Just as when investors think that Morgan Stanley could not go further, the firm announced better-than-expected earnings for the third quarter.
Analysts capped the net income forecast to $2 billion, but the investment bank moved past the prediction after announcing a $2.7 billion earnings.
If this is not impressive enough, it went past the predicted $10.6 billion revenue on a one billion difference after posting an $11.66 billion income for the quarter. This is a 16% surge from the figures recorded a year prior.
The company’s investors will each receive a piece of the pie with the earnings per share of $1.66, up from market expectation of $1.28 per diluted share.
In total, the New York-based entity’s yields jumped 25% from the same period last year.
So far in the year, Morgan Stanley is considered one of Wall Street’s most aggressive investors, sealing over $20 billion acquisitions for 2020.
This happened despite the health crisis, which severely hindered the global stock market.
Despite the quarter’s impressive performance, stocks are still down by 12% from its 52-week high recorded in mid-January, which stood at $57.57 per share.
The biggest income generator is the firm’s bond trading desks, generating $400 million so far in 2020.
Similarly, wealth management service and investment management division are also significant contributors to the gain.
Analysts had high expectations from the banking juggernaut after its counterparts beat forecasts anew for their quarterly earnings.
Due to the upbeat mood, the firm’s shares hiked by 0.3% in the early morning stock trading session. Stocks hit another 0.6% increase at one point.
Buying Purge Sends Stocks to High
Last week, the company’s chief executive announced that his company would acquire an investment management company, Eaton Vance, in a cash-and-stock deal worth $7 billion.
Market enthusiasts believe that this will bolster the firm’s wealth and investment management business.
Before the deal, the division is one of the lowest-yielding units of the overall business.

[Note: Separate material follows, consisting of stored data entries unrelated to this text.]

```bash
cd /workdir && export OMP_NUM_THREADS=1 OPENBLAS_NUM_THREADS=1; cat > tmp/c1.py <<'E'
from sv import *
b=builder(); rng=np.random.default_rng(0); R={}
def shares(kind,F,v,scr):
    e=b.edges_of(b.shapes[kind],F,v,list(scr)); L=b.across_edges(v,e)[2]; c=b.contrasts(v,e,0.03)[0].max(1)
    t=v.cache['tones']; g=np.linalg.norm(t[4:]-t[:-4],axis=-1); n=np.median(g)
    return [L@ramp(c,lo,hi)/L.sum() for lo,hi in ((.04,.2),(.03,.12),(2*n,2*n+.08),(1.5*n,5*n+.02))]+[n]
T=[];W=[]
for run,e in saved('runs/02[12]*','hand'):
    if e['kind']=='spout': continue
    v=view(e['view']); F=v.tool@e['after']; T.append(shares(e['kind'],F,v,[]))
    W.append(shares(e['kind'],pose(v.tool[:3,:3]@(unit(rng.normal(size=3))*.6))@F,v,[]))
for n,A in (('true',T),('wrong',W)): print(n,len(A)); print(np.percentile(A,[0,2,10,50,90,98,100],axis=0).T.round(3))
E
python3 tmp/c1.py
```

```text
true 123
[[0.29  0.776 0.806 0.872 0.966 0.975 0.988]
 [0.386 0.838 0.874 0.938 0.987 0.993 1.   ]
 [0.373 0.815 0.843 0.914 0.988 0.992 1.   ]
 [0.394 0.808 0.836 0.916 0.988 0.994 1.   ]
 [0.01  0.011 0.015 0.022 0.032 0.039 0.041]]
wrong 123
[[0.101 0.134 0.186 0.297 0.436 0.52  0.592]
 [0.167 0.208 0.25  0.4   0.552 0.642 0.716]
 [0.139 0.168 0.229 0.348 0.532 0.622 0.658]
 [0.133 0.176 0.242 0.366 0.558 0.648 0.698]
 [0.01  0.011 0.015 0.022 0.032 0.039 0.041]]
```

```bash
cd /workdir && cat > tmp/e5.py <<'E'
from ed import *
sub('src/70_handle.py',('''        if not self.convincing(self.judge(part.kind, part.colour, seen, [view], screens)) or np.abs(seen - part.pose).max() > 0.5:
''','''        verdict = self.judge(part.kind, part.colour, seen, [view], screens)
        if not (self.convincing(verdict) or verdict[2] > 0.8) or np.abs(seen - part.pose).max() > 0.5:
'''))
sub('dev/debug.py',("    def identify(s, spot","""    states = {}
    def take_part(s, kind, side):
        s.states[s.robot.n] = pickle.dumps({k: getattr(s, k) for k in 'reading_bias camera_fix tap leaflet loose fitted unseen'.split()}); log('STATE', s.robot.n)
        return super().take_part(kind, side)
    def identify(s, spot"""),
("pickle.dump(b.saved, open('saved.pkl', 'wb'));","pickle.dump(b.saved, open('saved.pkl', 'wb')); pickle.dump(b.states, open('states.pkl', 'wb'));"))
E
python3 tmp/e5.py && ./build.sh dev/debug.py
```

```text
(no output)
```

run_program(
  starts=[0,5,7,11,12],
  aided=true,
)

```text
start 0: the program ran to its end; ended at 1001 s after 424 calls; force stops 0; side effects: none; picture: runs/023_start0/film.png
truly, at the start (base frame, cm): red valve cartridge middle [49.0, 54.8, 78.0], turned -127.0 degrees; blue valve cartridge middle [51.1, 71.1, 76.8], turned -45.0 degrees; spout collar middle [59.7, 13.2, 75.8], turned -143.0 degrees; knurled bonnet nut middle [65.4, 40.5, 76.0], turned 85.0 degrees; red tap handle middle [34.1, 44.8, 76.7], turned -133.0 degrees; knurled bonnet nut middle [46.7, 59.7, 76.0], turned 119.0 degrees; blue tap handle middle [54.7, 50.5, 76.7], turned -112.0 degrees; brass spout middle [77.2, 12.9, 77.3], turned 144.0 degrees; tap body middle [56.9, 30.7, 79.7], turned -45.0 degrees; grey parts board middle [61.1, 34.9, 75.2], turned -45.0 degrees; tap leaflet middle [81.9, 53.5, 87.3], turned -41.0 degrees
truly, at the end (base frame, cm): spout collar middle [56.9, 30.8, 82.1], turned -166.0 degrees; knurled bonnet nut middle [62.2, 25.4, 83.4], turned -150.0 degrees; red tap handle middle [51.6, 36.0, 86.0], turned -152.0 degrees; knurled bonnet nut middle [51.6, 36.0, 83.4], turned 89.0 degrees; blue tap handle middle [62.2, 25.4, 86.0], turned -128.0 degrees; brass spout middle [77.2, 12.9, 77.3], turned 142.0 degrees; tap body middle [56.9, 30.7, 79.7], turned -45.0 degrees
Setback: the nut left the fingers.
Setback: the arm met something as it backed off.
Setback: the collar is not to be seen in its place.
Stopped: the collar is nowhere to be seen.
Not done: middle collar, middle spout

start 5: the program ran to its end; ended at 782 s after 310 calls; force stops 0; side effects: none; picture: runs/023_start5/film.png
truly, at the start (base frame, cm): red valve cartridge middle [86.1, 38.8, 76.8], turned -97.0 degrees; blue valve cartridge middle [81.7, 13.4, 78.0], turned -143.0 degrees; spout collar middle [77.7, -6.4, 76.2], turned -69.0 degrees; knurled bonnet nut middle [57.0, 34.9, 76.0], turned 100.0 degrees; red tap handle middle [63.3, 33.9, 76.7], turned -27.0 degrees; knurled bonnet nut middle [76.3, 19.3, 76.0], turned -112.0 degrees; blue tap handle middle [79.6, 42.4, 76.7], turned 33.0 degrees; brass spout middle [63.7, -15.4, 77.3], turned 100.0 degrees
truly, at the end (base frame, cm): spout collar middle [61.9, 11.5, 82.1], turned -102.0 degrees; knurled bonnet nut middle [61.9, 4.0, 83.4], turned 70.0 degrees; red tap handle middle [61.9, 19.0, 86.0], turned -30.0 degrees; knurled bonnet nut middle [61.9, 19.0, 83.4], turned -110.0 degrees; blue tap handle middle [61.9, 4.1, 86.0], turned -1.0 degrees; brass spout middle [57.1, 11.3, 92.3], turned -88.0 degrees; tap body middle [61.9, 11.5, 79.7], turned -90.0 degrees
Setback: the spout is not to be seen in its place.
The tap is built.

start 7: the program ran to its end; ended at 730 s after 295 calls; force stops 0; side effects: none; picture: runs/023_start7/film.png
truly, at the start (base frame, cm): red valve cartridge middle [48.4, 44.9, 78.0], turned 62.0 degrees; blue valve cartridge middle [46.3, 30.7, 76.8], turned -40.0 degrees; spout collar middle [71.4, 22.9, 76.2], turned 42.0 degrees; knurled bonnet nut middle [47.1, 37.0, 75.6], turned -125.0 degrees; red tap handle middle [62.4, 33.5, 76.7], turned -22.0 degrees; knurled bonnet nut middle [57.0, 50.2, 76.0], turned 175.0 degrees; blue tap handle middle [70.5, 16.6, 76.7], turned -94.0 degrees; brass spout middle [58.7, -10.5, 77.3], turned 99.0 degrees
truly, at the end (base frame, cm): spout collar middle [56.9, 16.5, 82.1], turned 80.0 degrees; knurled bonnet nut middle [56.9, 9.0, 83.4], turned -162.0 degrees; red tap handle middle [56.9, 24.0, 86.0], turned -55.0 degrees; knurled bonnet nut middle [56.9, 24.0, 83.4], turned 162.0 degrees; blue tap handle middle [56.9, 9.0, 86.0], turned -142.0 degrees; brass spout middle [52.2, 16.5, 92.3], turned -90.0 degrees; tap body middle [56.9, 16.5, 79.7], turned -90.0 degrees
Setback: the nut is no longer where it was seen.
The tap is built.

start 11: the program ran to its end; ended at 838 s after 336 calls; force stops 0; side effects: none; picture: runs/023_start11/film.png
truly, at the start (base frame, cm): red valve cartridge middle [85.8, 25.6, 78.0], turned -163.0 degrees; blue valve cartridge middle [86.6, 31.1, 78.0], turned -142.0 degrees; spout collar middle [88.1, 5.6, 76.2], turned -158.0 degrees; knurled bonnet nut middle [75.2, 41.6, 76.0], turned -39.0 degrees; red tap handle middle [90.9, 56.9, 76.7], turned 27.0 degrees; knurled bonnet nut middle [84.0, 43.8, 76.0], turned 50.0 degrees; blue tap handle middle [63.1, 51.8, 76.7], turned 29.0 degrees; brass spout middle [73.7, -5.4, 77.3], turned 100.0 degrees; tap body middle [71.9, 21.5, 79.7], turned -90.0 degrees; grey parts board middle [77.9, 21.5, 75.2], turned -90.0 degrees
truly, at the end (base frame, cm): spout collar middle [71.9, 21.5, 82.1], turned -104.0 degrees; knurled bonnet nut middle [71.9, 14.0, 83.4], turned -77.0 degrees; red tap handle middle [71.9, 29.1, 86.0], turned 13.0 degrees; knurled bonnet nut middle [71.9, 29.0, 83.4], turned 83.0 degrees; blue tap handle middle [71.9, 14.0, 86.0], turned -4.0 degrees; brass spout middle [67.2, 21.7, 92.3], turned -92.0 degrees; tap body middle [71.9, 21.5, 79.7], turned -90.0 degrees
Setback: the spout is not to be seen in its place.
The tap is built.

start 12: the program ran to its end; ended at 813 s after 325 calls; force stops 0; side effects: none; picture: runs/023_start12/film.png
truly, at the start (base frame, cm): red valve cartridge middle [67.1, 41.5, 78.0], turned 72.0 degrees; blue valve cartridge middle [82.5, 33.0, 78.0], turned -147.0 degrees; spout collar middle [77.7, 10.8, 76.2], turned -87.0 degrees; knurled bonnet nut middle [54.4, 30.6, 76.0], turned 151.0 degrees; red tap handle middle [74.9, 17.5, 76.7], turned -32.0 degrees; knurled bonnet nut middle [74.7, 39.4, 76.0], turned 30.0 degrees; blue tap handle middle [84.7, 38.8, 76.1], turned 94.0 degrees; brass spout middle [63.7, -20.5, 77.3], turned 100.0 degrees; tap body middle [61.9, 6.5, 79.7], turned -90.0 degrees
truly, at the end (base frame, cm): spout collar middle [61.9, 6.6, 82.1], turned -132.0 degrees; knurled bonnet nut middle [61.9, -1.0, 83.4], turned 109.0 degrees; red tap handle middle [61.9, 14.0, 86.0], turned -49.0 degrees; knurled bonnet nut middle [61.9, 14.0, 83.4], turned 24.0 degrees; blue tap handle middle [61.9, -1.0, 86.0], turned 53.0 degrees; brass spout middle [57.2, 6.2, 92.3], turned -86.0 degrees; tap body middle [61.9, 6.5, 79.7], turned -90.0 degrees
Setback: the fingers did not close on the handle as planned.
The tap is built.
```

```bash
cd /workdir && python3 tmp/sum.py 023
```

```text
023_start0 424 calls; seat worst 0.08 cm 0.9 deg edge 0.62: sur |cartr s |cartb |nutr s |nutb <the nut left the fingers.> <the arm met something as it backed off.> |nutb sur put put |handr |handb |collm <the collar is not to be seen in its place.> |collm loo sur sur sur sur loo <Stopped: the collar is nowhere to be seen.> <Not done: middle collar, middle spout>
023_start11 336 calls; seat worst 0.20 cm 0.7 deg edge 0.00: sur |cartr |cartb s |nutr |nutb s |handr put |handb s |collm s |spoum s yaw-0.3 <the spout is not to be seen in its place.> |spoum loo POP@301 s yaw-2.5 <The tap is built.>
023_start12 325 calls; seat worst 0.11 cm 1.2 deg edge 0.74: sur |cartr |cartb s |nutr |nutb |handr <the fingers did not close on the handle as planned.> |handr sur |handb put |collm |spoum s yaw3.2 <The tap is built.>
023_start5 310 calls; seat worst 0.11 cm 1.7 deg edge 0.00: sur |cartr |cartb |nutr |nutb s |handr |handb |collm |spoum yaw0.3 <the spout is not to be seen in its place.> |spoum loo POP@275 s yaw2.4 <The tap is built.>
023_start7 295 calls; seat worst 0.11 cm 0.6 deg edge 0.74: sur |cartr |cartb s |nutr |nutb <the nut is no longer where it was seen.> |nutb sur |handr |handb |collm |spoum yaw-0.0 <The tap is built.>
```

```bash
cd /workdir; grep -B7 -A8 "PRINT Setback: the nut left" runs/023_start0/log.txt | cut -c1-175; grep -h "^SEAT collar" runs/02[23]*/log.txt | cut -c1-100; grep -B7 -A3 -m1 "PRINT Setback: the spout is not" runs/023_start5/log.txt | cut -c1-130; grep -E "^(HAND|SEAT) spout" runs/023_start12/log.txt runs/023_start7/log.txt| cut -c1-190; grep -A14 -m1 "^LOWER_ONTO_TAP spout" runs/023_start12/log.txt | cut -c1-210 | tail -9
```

Consequently, this will also grow the bank’s investment management services.
After the news, Morgan Staley’s stocks edged lower at a 2.6% decrease, but Eaton’s shares received good feedback from investors after an unprecedented 36.3% surge.
Earlier in the year, the financial industry giant also acquired the $13 billion takeovers of discount brokerage E-Trade.
For the record, Morgan Staley’s shares are still trading flat and steady, remaining almost unchanged for the year.